Towers[n_, a_, b_, via_] :=
If [n > 0,
(
Towers[n - 1, a, via, b];
Print["Move from ", a, " to ", b];
Towers[n - 1, via, b, a]
)
]

There is a nice introduction into this kind of programming on a Wolfram page. The example with the sinc function on that page contains a trivial error and should read „If[x==0,1,sin(x)/x]“, by the way.

Here is the result of my Tower function.

Towers[3, "A", "B", "C"];
Move from A to B
Move from A to C
Move from B to C
Move from A to B
Move from C to A
Move from C to B
Move from A to B

Since Mathematica programming is all done with the idea of pattern matching, the procedural example above is not a good example. You may be tempted to try to define some functions recursively, e.g., the Chebyshev polynomials. It is well known that this is not a good idea, since the recursion has 2 terms

$$T_{n+1}(x) = 2x T_n(x) – T_{n-1}(x)$$

To evaluate this takes a computing time which approximatelygrows like the n-th Fibonacci number, since all values are computed many times. Maxima can remember the intermediate results using

Tf[0, x_] := 1.0
Tf[1, x_] := x
Tf[n_, x_] := (Tf[n, x] = 2.0*x*Tf[n - 1, x] - Tf[n - 2, x])

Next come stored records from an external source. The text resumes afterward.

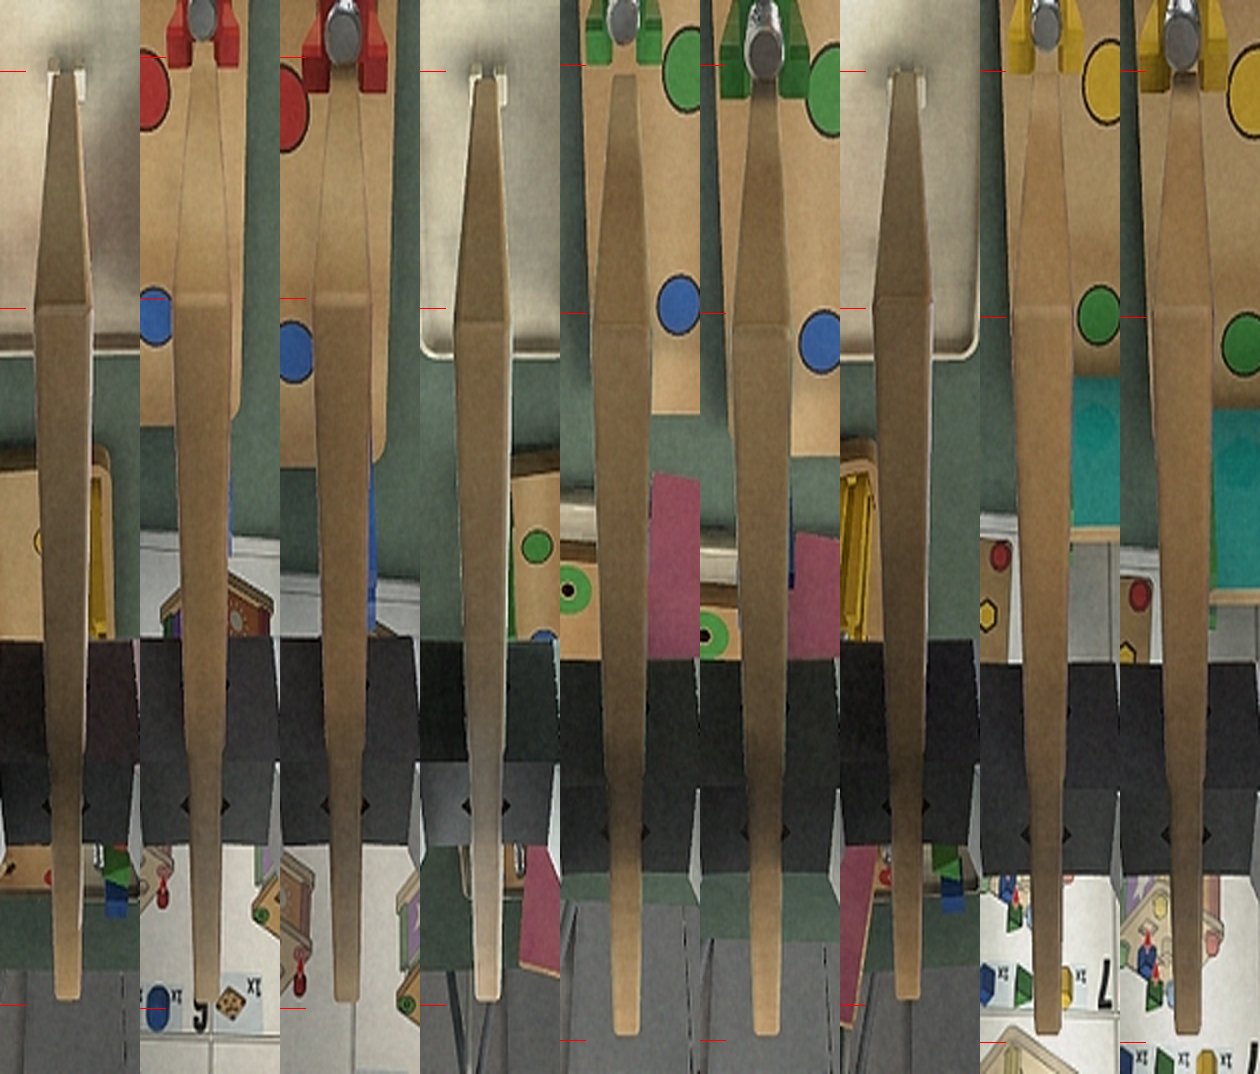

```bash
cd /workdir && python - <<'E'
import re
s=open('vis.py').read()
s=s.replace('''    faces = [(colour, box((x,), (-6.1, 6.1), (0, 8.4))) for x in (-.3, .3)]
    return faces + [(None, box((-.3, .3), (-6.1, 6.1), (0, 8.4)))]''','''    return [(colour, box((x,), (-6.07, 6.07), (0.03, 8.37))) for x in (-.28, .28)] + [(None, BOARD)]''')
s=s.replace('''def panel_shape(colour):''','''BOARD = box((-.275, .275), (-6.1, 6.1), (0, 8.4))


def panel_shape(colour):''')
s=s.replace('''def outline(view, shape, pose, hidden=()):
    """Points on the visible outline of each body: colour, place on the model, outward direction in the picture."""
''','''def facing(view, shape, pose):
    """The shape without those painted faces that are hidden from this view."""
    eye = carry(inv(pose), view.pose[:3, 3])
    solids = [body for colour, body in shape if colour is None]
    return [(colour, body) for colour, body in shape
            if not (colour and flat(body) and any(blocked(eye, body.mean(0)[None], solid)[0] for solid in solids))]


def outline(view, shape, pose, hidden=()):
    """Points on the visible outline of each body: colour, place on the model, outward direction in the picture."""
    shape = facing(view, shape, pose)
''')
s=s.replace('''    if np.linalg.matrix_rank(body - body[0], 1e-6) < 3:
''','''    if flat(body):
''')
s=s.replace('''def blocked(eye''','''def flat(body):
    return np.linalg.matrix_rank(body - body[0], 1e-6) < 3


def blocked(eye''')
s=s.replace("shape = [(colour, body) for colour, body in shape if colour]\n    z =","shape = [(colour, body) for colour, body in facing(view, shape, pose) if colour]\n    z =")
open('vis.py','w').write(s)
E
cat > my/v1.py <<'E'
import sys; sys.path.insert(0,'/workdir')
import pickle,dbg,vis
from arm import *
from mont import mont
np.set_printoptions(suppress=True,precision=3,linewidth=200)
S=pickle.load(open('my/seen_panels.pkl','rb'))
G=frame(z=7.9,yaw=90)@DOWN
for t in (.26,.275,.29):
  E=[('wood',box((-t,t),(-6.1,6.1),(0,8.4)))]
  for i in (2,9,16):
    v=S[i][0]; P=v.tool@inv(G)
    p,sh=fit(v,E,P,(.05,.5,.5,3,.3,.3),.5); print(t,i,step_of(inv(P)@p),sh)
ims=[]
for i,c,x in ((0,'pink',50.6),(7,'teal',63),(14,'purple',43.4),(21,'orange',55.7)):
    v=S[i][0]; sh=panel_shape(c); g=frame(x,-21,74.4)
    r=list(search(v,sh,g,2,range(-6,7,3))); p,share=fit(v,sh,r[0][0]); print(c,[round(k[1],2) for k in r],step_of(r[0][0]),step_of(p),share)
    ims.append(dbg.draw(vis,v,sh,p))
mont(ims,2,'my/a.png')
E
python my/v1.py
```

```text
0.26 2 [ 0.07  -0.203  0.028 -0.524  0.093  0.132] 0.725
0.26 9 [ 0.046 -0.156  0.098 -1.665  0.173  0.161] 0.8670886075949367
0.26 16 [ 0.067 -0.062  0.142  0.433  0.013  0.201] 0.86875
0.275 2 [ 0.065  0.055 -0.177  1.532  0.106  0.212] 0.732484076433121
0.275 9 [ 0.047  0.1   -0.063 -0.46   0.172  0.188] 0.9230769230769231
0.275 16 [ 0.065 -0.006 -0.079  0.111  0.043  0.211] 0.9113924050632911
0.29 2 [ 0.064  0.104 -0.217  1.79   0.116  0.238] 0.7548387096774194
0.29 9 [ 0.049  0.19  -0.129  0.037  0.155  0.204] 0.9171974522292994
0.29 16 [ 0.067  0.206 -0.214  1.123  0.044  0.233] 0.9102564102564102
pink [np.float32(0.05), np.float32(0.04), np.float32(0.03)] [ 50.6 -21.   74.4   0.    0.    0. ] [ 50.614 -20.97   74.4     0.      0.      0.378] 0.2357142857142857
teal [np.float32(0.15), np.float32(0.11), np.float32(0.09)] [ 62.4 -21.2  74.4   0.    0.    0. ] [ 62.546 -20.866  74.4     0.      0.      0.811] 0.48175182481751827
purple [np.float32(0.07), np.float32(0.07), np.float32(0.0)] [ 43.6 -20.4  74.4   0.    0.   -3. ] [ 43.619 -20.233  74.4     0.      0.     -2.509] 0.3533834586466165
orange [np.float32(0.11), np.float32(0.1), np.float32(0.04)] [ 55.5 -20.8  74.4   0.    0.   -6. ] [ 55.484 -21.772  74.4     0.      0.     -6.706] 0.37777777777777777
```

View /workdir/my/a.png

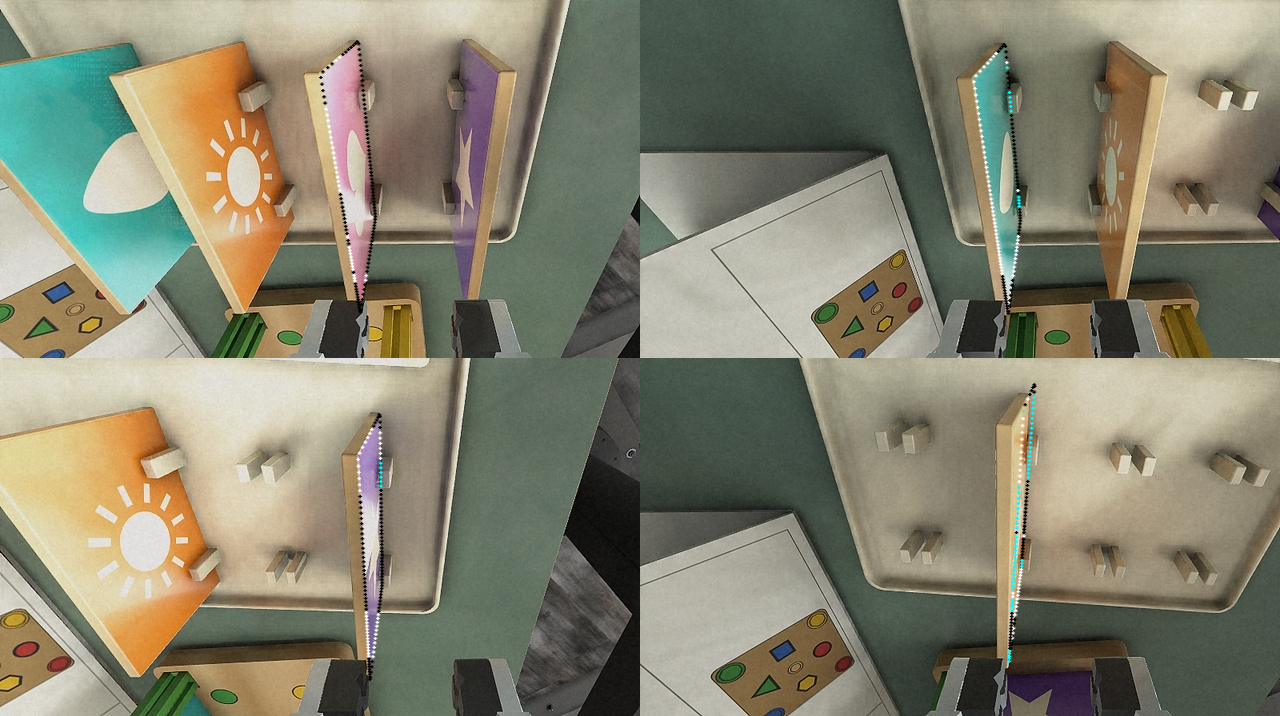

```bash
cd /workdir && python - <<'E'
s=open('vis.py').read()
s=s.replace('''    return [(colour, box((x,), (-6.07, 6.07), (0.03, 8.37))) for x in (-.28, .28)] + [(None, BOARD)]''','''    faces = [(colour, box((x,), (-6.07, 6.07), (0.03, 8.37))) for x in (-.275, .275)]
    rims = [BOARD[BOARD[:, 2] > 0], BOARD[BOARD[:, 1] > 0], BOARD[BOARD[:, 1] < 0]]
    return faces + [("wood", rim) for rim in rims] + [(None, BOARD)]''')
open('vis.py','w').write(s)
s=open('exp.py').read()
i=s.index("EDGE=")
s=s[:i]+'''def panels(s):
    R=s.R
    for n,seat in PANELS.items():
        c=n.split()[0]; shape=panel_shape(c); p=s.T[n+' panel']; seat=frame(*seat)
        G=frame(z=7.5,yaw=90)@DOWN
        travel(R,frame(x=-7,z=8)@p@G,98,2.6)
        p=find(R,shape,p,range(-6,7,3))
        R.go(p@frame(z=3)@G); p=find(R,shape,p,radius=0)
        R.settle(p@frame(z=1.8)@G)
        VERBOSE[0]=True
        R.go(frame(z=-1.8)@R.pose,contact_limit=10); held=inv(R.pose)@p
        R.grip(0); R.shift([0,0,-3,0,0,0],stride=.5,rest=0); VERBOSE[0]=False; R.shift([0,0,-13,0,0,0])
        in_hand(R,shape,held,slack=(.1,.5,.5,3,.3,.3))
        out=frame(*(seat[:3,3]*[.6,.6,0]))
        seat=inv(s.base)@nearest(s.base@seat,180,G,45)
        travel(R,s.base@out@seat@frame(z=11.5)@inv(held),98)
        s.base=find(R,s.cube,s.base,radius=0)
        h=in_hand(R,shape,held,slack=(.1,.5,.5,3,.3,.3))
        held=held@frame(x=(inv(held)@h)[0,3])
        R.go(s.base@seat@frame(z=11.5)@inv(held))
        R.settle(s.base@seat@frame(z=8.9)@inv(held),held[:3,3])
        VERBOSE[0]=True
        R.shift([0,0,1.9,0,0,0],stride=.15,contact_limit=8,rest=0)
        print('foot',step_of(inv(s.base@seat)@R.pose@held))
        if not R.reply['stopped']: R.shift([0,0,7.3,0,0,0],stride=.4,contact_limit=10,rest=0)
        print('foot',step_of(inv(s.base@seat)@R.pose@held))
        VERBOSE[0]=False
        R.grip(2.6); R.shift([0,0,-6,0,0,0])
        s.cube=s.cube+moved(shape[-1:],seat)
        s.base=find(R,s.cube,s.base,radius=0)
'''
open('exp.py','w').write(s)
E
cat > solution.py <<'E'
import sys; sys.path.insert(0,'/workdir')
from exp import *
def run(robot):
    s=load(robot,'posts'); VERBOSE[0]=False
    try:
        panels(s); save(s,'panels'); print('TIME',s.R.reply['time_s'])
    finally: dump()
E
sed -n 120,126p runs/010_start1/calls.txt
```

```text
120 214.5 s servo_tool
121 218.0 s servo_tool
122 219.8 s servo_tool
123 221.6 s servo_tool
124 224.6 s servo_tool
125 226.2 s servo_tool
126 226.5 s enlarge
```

With this, you can plot the 20-th Chebyshev polynomial. Note that I defined Tf with double numbers, which should be faster. In Maxima via Euler you can do the same. The function needs to be defined as a macro for the indexed variable T, and the values for n=0 and n=1 as variable values. In the compatibility mode of Euler this looks as follows.

>:: function T[n,x] := 2*x*T[n-1,x] - T[n-2,x];
>:: T[0,x] := 1;
>:: T[1,x] := x;
>&T[20,x]|expand
20            18            16            14
524288 x   - 2621440 x   + 5570560 x   - 6553600 x
12            10           8          6         4        2
+ 4659200 x   - 2050048 x   + 549120 x  - 84480 x  + 6600 x  - 200 x
+ 1

Of course, it might be better to define this in a loop. In Mathematica, this would be the following.

Clear[T];
T[n_, x_] :=
If [n == 0, 1,
If [n == 1, x,
(a = 0; b = x;
For [i = 2, i <= n, i++, {a, b} = {b, 2*x*b - a}];
b)
]
]

It took me quite a while to figure this out. The main problem was that my code was faulty and resulted in an eternal loop. I did not notice this and tried to fix it, which is impossible while a loop is running. Later I saw the highlighted bracket indicating the running program and stopped it with Alt-dot. And of course, such kind of spaghetti code is never nice to fix. I got to learn more ways to group commands than the simple (…) with the result b at the end.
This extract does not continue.